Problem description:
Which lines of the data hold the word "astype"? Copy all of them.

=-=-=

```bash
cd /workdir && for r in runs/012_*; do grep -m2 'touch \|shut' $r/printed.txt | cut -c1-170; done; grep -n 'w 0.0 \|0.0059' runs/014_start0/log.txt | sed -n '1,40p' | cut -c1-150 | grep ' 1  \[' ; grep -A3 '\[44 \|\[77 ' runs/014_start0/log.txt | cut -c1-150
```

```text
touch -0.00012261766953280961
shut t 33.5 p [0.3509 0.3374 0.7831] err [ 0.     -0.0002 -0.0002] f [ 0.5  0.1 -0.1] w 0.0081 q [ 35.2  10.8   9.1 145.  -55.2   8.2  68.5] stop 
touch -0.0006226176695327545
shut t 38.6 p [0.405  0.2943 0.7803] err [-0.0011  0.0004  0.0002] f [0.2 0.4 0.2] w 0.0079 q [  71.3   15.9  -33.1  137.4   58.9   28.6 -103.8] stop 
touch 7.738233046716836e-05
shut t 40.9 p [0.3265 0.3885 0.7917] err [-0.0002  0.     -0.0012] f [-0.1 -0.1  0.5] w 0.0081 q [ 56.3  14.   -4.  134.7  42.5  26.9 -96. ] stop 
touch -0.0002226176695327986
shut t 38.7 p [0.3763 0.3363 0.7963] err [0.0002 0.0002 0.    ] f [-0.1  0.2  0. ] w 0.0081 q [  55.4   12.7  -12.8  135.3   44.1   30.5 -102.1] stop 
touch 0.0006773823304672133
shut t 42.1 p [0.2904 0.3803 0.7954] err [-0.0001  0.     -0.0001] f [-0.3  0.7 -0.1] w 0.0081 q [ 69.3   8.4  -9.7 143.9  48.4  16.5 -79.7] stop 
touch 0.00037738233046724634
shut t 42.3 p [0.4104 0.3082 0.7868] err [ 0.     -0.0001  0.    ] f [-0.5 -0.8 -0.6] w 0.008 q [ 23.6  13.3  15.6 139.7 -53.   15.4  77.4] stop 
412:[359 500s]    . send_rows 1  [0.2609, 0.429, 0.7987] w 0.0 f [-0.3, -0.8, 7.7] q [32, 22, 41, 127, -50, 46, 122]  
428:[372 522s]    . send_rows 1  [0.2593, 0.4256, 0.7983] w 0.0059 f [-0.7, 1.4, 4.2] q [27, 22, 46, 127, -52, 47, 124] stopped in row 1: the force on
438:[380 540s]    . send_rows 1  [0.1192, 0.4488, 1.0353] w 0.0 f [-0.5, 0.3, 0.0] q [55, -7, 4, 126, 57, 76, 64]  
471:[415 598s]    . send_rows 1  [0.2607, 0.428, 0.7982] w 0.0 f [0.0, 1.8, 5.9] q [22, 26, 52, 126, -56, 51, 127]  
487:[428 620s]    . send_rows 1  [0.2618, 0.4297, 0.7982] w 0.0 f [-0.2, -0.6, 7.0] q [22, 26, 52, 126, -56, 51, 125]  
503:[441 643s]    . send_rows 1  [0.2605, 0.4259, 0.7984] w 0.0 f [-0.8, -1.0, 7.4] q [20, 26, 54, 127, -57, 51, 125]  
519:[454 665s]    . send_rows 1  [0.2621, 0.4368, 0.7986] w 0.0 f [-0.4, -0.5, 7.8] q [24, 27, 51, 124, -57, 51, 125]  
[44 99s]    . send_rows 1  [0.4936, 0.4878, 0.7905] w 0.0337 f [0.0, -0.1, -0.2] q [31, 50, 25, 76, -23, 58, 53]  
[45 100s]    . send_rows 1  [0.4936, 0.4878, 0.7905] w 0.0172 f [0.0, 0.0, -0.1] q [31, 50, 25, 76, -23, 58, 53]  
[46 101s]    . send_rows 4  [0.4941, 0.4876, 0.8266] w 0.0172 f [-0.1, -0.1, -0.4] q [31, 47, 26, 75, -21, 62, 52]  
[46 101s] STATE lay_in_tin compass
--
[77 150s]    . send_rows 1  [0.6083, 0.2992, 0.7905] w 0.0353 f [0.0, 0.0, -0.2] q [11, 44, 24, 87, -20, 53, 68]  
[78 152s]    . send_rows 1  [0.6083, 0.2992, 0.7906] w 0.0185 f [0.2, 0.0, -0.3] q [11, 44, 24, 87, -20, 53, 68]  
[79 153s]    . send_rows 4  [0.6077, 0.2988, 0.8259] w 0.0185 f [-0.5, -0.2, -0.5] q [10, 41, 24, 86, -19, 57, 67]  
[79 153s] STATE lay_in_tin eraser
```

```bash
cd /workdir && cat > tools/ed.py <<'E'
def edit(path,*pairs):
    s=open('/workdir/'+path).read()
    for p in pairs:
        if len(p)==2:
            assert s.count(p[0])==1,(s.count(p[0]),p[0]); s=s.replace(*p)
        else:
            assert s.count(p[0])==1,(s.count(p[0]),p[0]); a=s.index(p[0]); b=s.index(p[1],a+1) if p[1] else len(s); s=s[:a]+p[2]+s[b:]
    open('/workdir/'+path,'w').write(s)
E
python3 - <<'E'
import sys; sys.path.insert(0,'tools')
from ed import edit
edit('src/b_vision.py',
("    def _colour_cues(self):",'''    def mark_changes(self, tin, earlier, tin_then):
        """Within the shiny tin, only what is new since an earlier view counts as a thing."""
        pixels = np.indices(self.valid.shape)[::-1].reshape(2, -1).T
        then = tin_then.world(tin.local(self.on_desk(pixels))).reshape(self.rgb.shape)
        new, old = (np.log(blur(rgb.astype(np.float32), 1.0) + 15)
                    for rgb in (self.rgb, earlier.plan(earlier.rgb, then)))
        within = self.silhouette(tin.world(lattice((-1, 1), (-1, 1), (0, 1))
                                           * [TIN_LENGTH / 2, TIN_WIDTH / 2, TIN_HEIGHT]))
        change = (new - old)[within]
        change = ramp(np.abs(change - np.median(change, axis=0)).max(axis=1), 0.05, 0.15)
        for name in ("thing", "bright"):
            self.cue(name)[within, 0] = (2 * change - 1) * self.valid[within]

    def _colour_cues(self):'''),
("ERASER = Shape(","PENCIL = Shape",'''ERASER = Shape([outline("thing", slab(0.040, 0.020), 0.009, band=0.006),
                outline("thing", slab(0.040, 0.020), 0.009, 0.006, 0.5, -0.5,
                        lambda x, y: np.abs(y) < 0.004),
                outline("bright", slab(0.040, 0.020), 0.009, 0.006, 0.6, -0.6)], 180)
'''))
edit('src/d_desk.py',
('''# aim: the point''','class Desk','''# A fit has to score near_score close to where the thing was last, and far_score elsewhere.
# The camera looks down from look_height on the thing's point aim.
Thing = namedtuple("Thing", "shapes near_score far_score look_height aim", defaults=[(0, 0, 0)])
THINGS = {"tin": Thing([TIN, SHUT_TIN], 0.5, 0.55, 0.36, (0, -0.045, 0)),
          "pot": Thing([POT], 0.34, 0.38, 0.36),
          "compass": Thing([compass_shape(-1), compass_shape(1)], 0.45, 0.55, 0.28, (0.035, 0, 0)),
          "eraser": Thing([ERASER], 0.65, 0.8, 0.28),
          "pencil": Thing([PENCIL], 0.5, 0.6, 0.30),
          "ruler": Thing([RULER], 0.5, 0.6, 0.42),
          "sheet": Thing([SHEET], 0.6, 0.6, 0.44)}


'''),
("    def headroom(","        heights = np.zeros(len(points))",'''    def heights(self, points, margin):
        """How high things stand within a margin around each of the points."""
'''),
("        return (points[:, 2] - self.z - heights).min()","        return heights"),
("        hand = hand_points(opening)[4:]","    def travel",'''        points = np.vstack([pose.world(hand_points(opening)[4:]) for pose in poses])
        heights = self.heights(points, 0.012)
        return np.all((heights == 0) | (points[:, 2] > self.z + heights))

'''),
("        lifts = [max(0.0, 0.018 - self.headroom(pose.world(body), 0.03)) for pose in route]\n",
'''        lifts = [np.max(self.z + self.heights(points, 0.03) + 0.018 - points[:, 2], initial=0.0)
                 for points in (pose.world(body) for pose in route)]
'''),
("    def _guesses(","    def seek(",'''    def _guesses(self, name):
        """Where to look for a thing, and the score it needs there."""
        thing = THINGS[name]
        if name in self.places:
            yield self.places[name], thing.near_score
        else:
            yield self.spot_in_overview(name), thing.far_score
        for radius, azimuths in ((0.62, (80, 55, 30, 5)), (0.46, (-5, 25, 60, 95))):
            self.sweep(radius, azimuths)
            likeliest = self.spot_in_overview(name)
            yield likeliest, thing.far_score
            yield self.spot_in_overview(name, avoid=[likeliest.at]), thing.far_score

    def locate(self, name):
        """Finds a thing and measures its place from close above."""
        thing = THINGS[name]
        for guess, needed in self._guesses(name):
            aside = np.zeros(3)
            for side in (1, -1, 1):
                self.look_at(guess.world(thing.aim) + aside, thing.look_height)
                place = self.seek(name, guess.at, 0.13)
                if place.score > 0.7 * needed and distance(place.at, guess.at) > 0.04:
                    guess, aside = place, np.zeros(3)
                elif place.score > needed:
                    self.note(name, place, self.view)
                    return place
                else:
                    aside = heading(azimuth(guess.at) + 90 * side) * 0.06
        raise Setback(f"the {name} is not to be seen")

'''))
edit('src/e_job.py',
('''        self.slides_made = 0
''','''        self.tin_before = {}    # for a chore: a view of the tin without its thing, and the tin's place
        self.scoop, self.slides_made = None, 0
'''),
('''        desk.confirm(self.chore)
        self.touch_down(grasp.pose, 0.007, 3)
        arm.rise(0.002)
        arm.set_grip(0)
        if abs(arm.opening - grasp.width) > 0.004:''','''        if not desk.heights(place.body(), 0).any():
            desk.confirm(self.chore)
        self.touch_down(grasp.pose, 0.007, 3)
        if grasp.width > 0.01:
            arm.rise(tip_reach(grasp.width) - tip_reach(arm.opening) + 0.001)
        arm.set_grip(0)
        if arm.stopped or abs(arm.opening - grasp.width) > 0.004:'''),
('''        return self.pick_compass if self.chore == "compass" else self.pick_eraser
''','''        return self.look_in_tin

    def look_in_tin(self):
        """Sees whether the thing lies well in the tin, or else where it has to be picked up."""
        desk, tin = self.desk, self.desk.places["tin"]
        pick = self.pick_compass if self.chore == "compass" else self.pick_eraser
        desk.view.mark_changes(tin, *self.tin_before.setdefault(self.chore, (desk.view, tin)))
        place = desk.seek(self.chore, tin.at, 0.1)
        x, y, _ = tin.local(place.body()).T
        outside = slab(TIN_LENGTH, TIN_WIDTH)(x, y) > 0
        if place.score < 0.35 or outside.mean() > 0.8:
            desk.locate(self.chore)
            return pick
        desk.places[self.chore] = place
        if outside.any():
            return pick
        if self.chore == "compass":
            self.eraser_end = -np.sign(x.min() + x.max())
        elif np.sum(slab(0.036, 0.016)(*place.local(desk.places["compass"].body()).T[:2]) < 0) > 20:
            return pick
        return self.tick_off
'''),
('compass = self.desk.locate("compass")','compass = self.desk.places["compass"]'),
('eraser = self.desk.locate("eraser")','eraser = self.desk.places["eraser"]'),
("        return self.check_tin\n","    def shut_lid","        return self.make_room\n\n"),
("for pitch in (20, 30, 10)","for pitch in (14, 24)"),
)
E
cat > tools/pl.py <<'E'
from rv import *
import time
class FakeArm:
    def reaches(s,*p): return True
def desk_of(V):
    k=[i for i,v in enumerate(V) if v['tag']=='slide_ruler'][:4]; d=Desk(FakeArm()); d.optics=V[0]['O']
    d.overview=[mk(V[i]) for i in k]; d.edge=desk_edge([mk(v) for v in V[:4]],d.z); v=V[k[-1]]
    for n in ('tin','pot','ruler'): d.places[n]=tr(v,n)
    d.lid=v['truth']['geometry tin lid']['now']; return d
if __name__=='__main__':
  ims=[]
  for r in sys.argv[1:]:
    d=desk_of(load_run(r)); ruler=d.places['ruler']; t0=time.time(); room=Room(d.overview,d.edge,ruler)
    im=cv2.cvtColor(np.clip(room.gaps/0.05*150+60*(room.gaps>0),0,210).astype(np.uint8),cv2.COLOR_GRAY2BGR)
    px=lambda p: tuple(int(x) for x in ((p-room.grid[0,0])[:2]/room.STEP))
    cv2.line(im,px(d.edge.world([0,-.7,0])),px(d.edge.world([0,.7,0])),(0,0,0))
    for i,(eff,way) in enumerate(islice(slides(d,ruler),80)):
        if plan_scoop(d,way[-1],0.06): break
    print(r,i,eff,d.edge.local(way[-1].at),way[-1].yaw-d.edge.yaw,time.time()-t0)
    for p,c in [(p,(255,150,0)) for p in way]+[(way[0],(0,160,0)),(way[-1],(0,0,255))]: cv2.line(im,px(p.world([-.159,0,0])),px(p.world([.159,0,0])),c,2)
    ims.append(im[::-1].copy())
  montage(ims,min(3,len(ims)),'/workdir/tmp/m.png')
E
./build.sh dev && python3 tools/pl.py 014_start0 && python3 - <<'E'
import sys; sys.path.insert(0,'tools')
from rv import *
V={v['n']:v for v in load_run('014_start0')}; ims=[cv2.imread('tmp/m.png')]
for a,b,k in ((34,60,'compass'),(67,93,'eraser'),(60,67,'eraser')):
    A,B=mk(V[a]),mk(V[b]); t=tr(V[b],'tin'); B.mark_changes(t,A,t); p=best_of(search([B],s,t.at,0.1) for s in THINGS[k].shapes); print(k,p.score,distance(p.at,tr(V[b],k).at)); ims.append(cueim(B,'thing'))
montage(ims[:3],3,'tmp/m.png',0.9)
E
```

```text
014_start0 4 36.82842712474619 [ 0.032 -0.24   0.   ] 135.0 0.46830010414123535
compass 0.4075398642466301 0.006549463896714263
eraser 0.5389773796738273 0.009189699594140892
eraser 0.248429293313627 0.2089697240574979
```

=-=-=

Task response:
        new, old = (np.log(blur(rgb.astype(np.float32), 1.0) + 15)
    im=cv2.cvtColor(np.clip(room.gaps/0.05*150+60*(room.gaps>0),0,210).astype(np.uint8),cv2.COLOR_GRAY2BGR)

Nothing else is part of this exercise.